The handover of King Toera’s skull, along with those of two other members of his court, took place during a ceremony at the Ministry of Culture in Paris.

“These skulls entered the national collections in circumstances that clearly violated human dignity and in a context of colonial violence,” said French Culture Minister Rachida Dati.

Madagascar’s Culture Minister, Volamiranty Mara, who also spoke at the ceremony, described the return of the skulls as a “significant gesture.”

“Their absence has been, for more than a century, an open wound in the heart of our island,” she said.

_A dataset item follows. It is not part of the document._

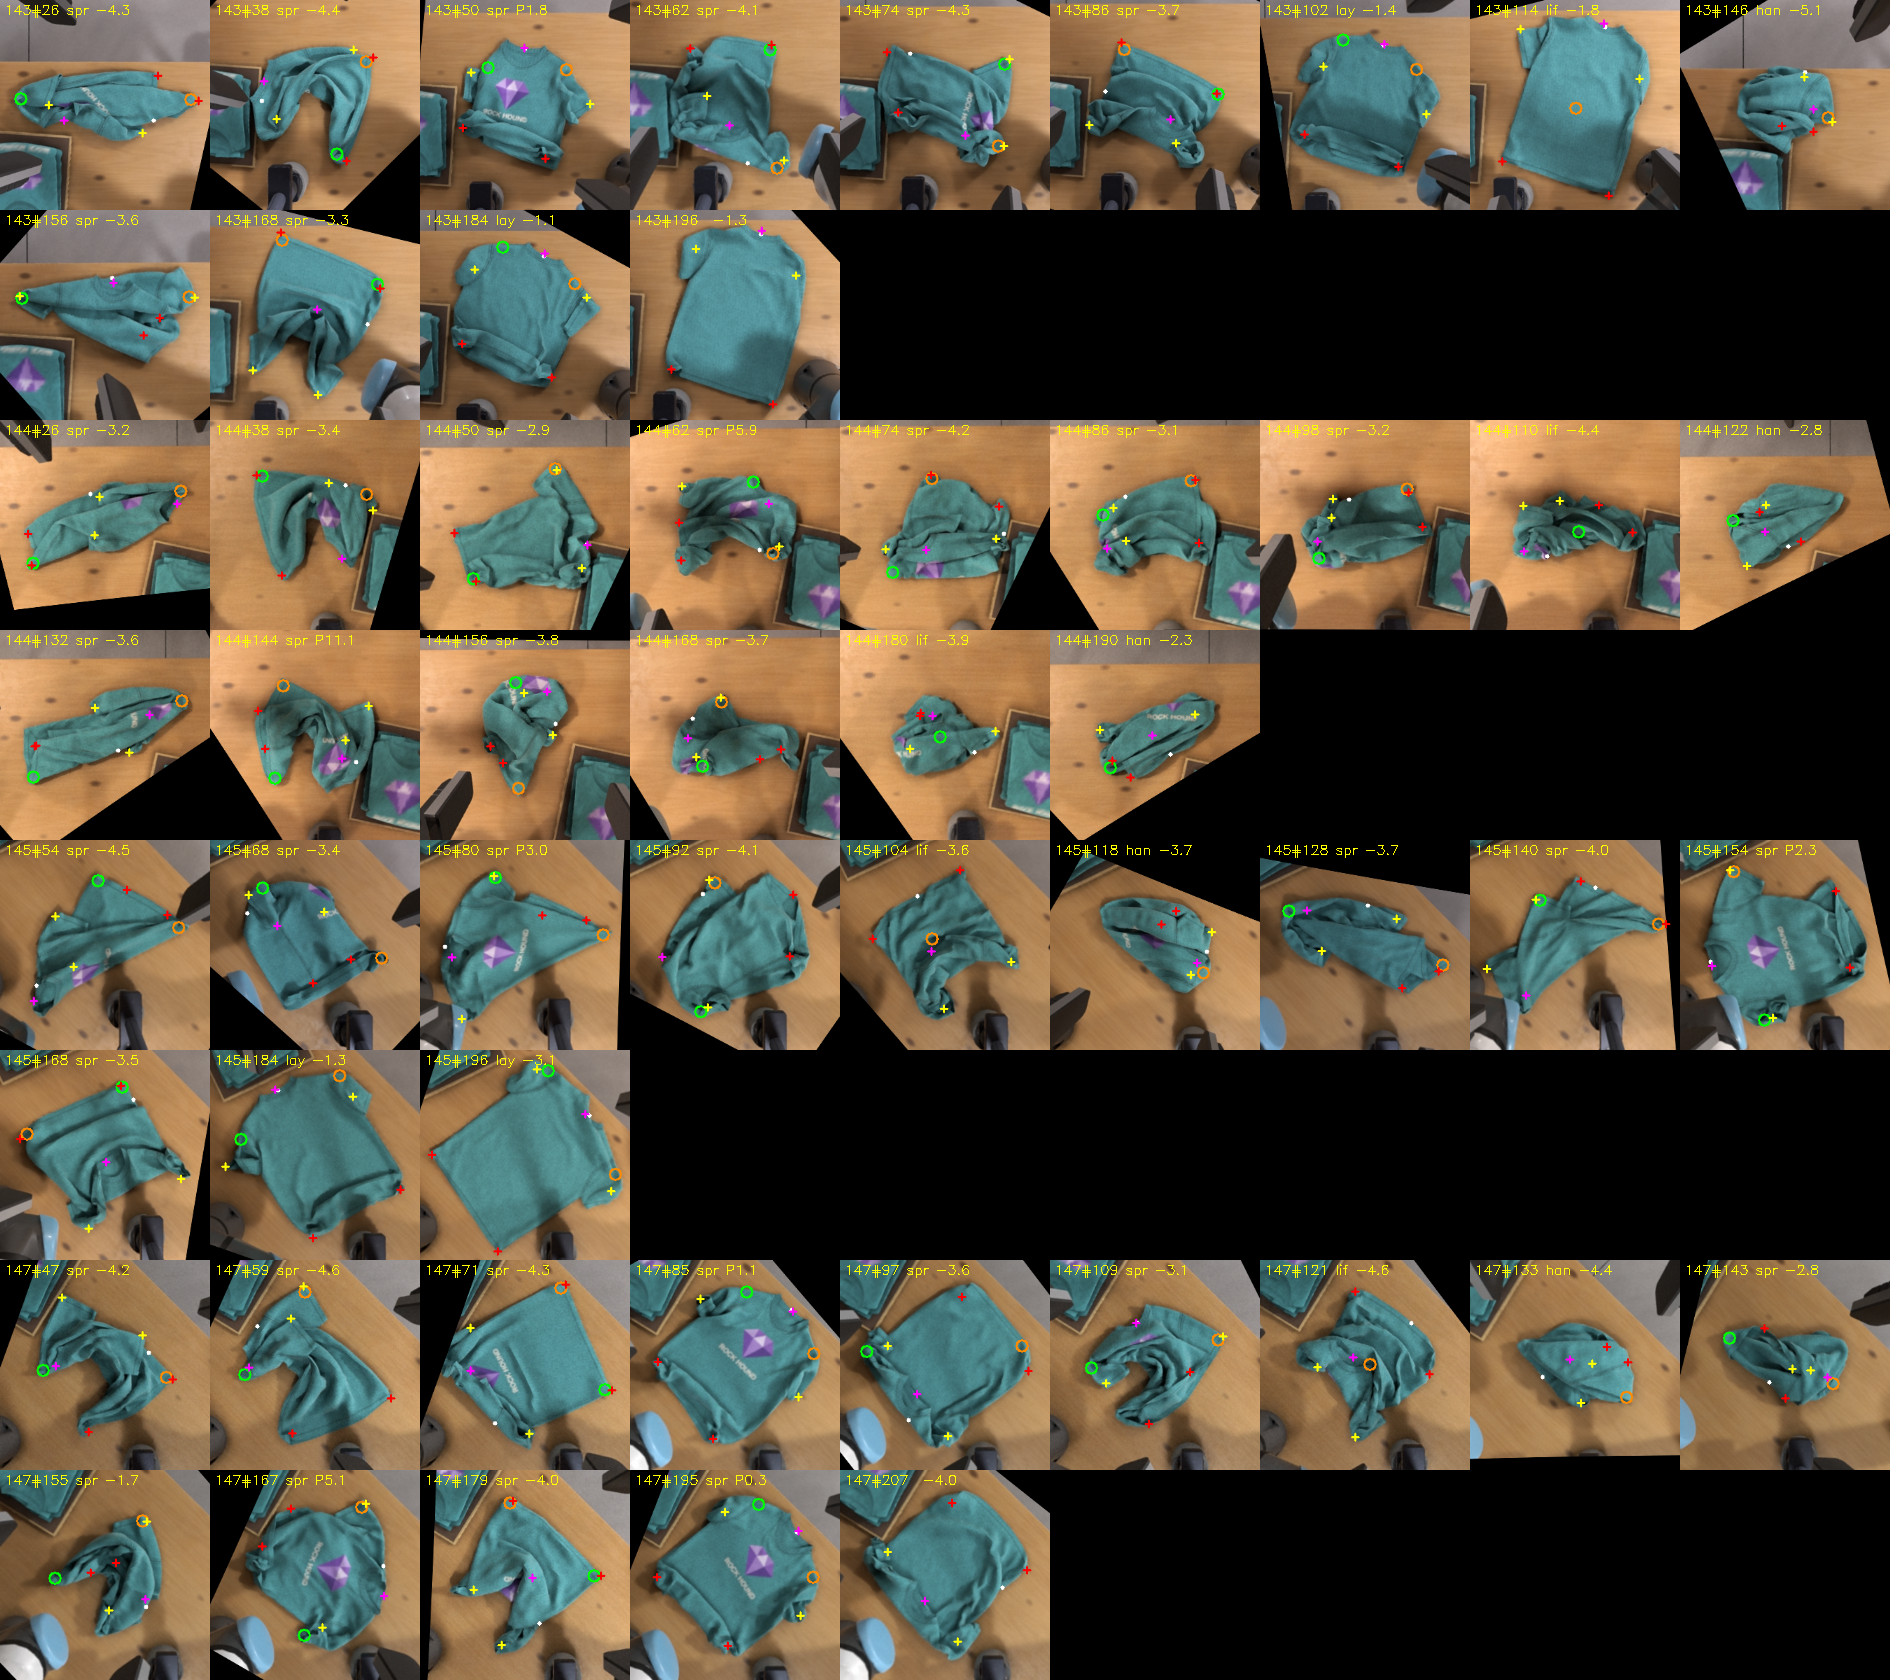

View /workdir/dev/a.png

In August 1897, a French force dispatched to assert colonial control over the Menabé Kingdom of the Sakalava people in western Madagascar massacred a local army.

King Toera was killed and decapitated; his head was then sent to Paris, where it was placed in the archives of the Museum of Natural History.

Although DNA tests conducted years ago were inconclusive, the skull was ultimately identified as King Toera’s through confirmation by a traditional Sakalava spirit medium.

This is not the first time France has returned human remains from the colonial era.

One of the most well-known cases was that of a South African woman cruelly nicknamed the “Hottentot Venus,” who had been exhibited in Europe. Her remains were returned to South Africa in 2012.

However, this is the first repatriation under the new law, which has made the process significantly easier.

It is estimated that the Museum of Natural History alone holds more than 20,000 human remains taken from around the world for supposedly scientific reasons.